Nous avons manqué l’opportunité d’un véritable changement de système, qui s'éloigne de la maximisation des profits au détriment des animaux, des humains et de l'environnement. pic.twitter.com/goeh9s62MdLien externe
— Initiative contre l’élevage intensif (@elevageintensif) September 25, 2022Lien externe
Une des lois les plus strictes
Le principal argument qui a fait mouche auprès de la population a été celui de la sévérité de la Loi fédérale sur la protection des animaux déjà en vigueur, l’une des plus strictes au monde.
Celle-ci prévoit que toute personne qui s’occupe d’animaux doit tenir compte au mieux de leurs besoins, veiller à leur bien-être et ne pas porter atteinte à leur dignité. Elle fixe des dimensions minimales pour les espaces de vie des animaux et réglemente aussi la formation des éleveuses et éleveurs, l’alimentation et les conditions de transport.
Daniel Würgler est éleveur de volailles dans la Broye.
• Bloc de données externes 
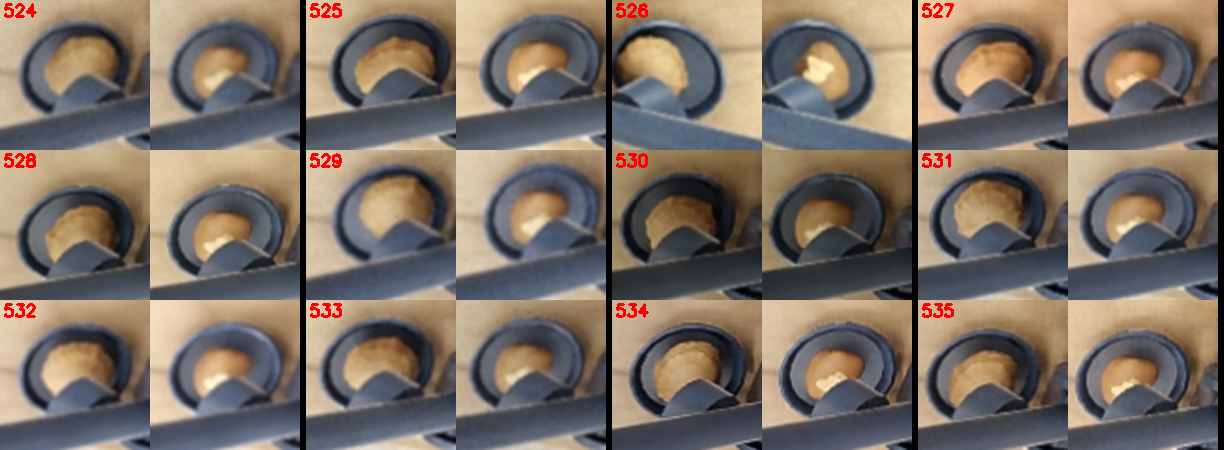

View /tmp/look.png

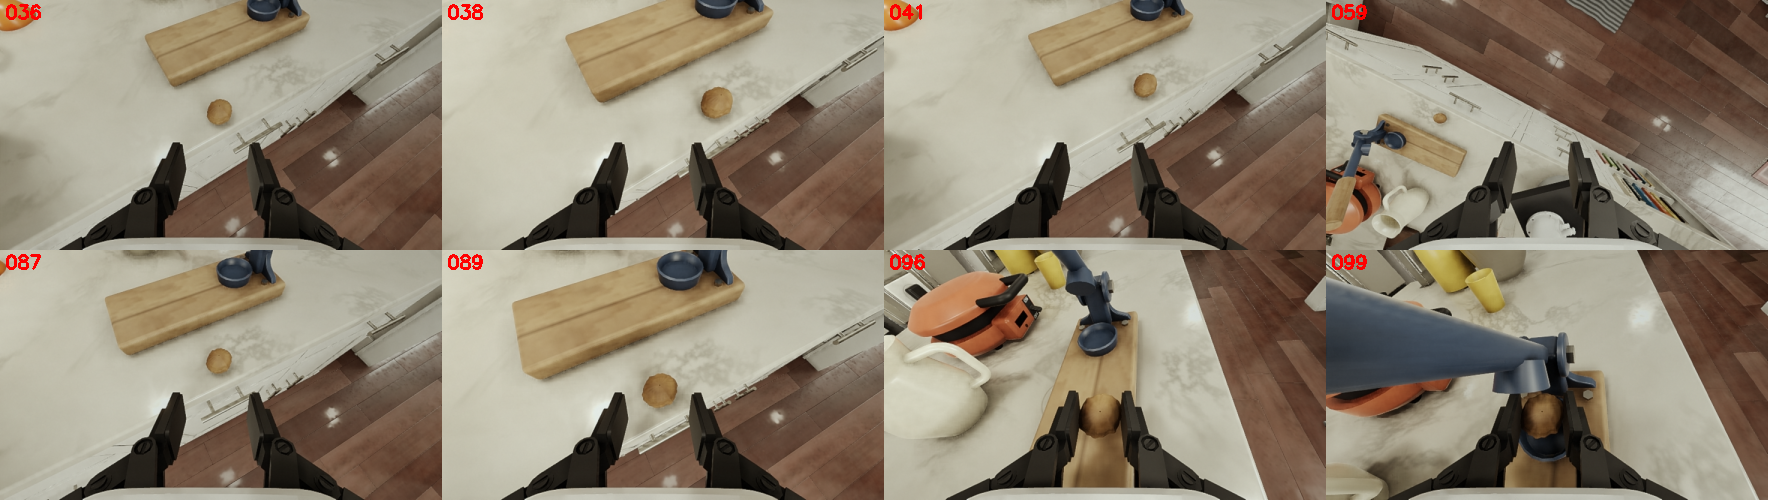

Celui qui a incarné le camp du non en Romandie durant la campagne s’est dit soulagé que la population fasse confiance au travail des éleveurs. «Le bien-être animal est un sujet émotionnel. Toutes les personnes qui ont voté oui aujourd’hui peuvent acheter nos produits labellisés bio ou plein air afin que nous continuions à faire évoluer notre production, même si celle-ci est déjà particulièrement respectueuse», a-t-il déclaré à la RTS.
>> Voir la réaction de Daniel Würgler:
Crainte de la hausse des coûts
Durant la campagne, les opposantes et opposants au texte ont mis en garde contre une hausse des coûts qui se répercuterait sur les consommatrices et consommateurs. Ils craignaient que cela n’encourage plus encore le tourisme d’achat et l’importation de viande et d’œufs depuis l’étranger.
Au cours des derniers mois, une majorité d’agricultrices et agriculteurs, soutenus par l’Union suisse des paysans (USP), se sont battus contre ce qu’ils considèrent comme une attaque injuste à leur encontre, faite au nom de la réalisation d’un objectif sociétal plus large de réduction de la consommation de viande.
Pour l’USP, les éleveuses et éleveurs ne font que répondre à la demande du public pour la viande, qui en Suisse est relativement stable, autour de 50 kg par personne et par an.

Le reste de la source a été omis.